Think about climate change. If we don’t have global relationships, we will not be able to resolve those and really head off some very, very bad consequences. So ten years down the road, that means we’ve got to be maybe not partners with China, but we gotta have a working relationship. We have to get to a point where they’re not stealing our intellectual property. Or they’re not cheating on the treaties that we have in place. Where we have some level of trust and, you know, we have certain shared goals that are explicit and non-transactional in nature. It’s one thing to say, “Here’s what we should do tomorrow,” in terms of Russia or China, or North Korea. But longer term, where do we want to be in 10 years, and 20 years?

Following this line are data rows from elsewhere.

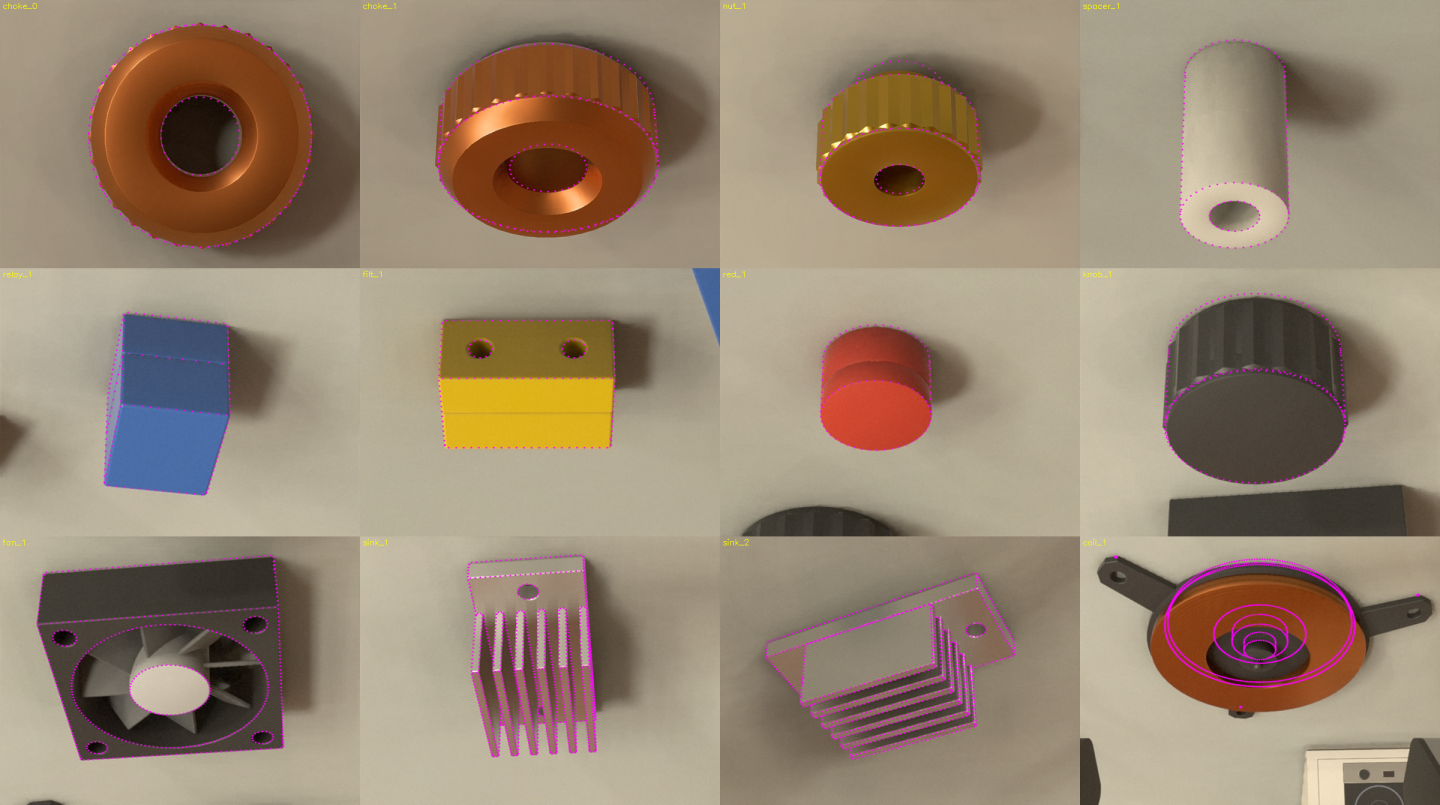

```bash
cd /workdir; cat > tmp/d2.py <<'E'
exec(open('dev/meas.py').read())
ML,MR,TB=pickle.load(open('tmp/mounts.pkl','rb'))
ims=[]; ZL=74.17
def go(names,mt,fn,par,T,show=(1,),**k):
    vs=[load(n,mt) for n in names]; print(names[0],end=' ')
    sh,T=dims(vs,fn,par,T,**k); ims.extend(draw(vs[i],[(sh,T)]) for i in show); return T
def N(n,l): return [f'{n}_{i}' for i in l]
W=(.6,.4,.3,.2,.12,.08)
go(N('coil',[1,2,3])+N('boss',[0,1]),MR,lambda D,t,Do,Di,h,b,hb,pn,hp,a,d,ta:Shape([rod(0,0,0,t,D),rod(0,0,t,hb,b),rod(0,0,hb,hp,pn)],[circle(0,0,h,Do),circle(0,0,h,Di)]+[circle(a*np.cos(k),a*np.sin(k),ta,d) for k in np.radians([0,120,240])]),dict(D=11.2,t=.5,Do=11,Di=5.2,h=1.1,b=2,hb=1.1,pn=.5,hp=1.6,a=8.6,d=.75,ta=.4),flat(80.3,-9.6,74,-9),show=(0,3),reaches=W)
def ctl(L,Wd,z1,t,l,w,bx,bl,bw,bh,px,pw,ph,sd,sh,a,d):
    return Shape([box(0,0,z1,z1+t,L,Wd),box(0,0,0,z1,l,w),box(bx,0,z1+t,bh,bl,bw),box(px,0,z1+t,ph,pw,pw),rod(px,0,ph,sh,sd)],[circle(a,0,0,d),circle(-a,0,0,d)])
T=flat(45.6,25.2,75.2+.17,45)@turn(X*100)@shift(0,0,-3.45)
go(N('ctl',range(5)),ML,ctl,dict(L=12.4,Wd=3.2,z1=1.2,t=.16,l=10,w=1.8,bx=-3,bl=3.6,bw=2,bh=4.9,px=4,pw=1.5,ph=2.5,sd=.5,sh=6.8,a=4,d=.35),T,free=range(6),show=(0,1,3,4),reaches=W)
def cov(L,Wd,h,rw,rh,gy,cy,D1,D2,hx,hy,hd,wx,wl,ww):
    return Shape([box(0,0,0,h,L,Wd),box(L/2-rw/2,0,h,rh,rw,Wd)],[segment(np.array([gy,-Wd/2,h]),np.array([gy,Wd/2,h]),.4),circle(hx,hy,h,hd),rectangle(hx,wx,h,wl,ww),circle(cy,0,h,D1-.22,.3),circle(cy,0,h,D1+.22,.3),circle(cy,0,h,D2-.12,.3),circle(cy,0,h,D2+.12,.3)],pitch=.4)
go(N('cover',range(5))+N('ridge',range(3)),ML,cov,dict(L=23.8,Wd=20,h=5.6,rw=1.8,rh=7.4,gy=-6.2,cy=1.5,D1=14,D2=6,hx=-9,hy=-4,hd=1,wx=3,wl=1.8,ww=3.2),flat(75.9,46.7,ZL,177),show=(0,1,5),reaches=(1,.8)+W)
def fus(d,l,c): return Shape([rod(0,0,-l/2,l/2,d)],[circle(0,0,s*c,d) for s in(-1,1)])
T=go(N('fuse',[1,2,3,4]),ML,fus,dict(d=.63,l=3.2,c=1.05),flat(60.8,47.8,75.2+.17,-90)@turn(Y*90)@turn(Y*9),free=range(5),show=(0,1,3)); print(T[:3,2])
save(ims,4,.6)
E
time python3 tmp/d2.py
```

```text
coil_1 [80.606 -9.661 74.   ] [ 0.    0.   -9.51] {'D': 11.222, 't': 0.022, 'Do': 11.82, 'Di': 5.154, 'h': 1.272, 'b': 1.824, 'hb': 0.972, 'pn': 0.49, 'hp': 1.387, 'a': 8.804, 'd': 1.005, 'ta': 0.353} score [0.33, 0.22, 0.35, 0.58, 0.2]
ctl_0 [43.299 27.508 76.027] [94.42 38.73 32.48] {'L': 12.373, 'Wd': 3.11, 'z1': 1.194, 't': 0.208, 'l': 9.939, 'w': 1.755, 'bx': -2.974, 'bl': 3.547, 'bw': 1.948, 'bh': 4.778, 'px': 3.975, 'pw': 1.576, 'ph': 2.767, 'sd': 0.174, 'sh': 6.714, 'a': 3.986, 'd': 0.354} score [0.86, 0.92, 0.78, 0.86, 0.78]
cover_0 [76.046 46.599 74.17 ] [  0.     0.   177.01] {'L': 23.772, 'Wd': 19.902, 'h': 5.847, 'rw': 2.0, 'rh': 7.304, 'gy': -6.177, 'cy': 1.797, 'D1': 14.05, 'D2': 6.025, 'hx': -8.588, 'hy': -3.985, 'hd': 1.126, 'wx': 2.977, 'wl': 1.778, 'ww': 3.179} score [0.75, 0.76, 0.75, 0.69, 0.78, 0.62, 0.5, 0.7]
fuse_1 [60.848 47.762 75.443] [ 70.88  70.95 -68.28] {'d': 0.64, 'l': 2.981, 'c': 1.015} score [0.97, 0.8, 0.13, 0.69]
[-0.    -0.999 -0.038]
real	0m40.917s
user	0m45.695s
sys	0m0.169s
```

It’s certainly a school of thought that this is one of the biggest problems of the Trump administration, that there’s no long-term vision. Do you subscribe to that? Or is something else the great ill of where we are now, in your view?
Perhaps the worst quality you could ascribe to a presidency is it’s impulsive. And he is impulsive, right? He clearly overrules the wise counsel of the smartest and most informed experts in the world, and he ignores them. Not only that, he ridicules them. Right? Diminishes their standing, not only within the White House but within the broader, you know, intelligence community. That’s reckless.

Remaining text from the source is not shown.